To control exactly who can view 4K resolution versions of images (when the artist has chosen to make them available), I’ve changed some of the image uploading and resizing code so that they are now accessible only via signed URLs. This also makes the process of handling unsubscribing users easier, as instead of having to delete all the 4K resized artworks when a user’s subscription expires and remaking them later, the servers can simply not provide the signed URL until the user resubscribes.

CloudFront: custom error pages

Normally, if a user goes to a CloudFront hosted resource and a HTTP error is returned, you get the ugly default CloudFront error page.

AWS allows custom error pages to be defined for a bunch of different status codes, so I’ve made custom error pages.

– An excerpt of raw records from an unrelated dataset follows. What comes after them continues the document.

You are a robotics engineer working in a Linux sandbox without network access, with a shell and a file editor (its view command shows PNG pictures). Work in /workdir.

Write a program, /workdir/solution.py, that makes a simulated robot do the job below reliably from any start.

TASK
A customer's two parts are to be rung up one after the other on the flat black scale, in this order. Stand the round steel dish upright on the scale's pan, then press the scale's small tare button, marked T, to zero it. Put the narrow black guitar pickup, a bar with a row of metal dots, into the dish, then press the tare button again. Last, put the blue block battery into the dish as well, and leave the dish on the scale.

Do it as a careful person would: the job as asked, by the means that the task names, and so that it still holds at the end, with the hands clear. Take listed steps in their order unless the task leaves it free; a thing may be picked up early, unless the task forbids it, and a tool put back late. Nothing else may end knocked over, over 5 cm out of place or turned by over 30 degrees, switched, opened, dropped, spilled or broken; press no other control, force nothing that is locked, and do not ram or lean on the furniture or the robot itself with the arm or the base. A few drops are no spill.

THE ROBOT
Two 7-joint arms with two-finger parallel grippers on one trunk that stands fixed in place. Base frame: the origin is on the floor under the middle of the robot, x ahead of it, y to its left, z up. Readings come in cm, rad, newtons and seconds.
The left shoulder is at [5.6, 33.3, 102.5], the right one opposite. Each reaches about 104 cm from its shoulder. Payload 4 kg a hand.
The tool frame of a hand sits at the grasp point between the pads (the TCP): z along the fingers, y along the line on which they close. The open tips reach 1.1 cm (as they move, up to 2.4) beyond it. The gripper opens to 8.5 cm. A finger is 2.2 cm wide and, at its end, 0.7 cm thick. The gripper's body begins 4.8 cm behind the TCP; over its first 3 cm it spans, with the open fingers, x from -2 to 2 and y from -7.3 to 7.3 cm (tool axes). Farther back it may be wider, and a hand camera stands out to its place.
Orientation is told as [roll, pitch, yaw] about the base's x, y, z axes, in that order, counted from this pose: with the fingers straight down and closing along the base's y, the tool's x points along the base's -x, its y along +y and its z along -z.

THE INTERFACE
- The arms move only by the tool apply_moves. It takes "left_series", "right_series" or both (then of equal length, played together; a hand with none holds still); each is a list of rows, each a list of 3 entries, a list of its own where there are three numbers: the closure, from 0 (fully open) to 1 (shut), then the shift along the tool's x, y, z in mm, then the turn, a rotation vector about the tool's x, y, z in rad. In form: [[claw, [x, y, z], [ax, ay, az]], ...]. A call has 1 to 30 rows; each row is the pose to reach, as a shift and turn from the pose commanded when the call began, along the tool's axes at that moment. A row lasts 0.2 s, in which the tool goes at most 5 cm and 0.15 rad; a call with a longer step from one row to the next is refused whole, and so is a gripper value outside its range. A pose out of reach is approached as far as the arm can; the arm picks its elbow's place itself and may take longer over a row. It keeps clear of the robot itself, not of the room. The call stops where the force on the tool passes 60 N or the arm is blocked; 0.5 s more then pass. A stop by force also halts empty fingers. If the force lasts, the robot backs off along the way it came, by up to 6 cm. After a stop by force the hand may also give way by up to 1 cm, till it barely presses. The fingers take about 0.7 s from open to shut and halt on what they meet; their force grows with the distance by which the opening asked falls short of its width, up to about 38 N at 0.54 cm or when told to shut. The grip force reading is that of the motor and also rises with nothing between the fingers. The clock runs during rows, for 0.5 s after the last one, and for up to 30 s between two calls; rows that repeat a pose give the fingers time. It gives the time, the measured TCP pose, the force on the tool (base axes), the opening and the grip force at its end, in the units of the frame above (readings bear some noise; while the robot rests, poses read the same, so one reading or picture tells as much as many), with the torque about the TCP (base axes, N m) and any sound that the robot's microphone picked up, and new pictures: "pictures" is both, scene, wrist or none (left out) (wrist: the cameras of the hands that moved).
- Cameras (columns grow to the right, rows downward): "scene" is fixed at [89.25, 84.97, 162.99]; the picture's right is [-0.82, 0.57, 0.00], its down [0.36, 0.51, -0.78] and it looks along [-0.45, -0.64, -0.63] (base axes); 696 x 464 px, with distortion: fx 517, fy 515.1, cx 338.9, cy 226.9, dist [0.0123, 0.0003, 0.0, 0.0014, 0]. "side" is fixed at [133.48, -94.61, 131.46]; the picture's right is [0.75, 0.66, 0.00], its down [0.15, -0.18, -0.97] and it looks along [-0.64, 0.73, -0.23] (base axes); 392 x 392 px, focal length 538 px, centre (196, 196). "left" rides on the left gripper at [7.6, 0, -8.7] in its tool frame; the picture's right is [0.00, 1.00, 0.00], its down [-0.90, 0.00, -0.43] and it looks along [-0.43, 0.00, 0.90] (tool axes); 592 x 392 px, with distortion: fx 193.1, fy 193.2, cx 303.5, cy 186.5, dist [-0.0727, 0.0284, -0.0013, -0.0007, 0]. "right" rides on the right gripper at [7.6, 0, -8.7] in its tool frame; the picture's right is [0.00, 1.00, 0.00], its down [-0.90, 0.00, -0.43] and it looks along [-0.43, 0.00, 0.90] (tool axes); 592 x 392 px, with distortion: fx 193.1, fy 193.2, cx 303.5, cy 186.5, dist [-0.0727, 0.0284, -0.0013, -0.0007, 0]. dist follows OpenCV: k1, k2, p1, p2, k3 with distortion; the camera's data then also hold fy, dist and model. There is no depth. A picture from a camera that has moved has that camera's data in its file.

I’ll need to also change the normal error pages on the website to have a similar structure, but that’ll be easy. Meanwhile, the Deserted Chateau CDN distributions now have much nicer error pages.

Most websites are required to have the annoying “cookie consent popup” by EU law - basically any site using “non-essential” cookies. Deserted Chateau doesn’t use any non-essential cookies (there’s no analytics, marketing cookies etc), so the only thing I had to check was whether hCaptcha, the CAPTCHA implementation I’m using, would cause the site to need one.

hCaptcha’s privacy policy explicitly specifies that it’s not needed, so thankfully Deserted Chateau needs no cookie consent popup (which will make the site a bit nicer to use, and it means I don’t have to implement one).

Artwork display pages improvements

I’ve made some minor improvements, mostly to fix the image layouts and also the backend code that actually renders the page.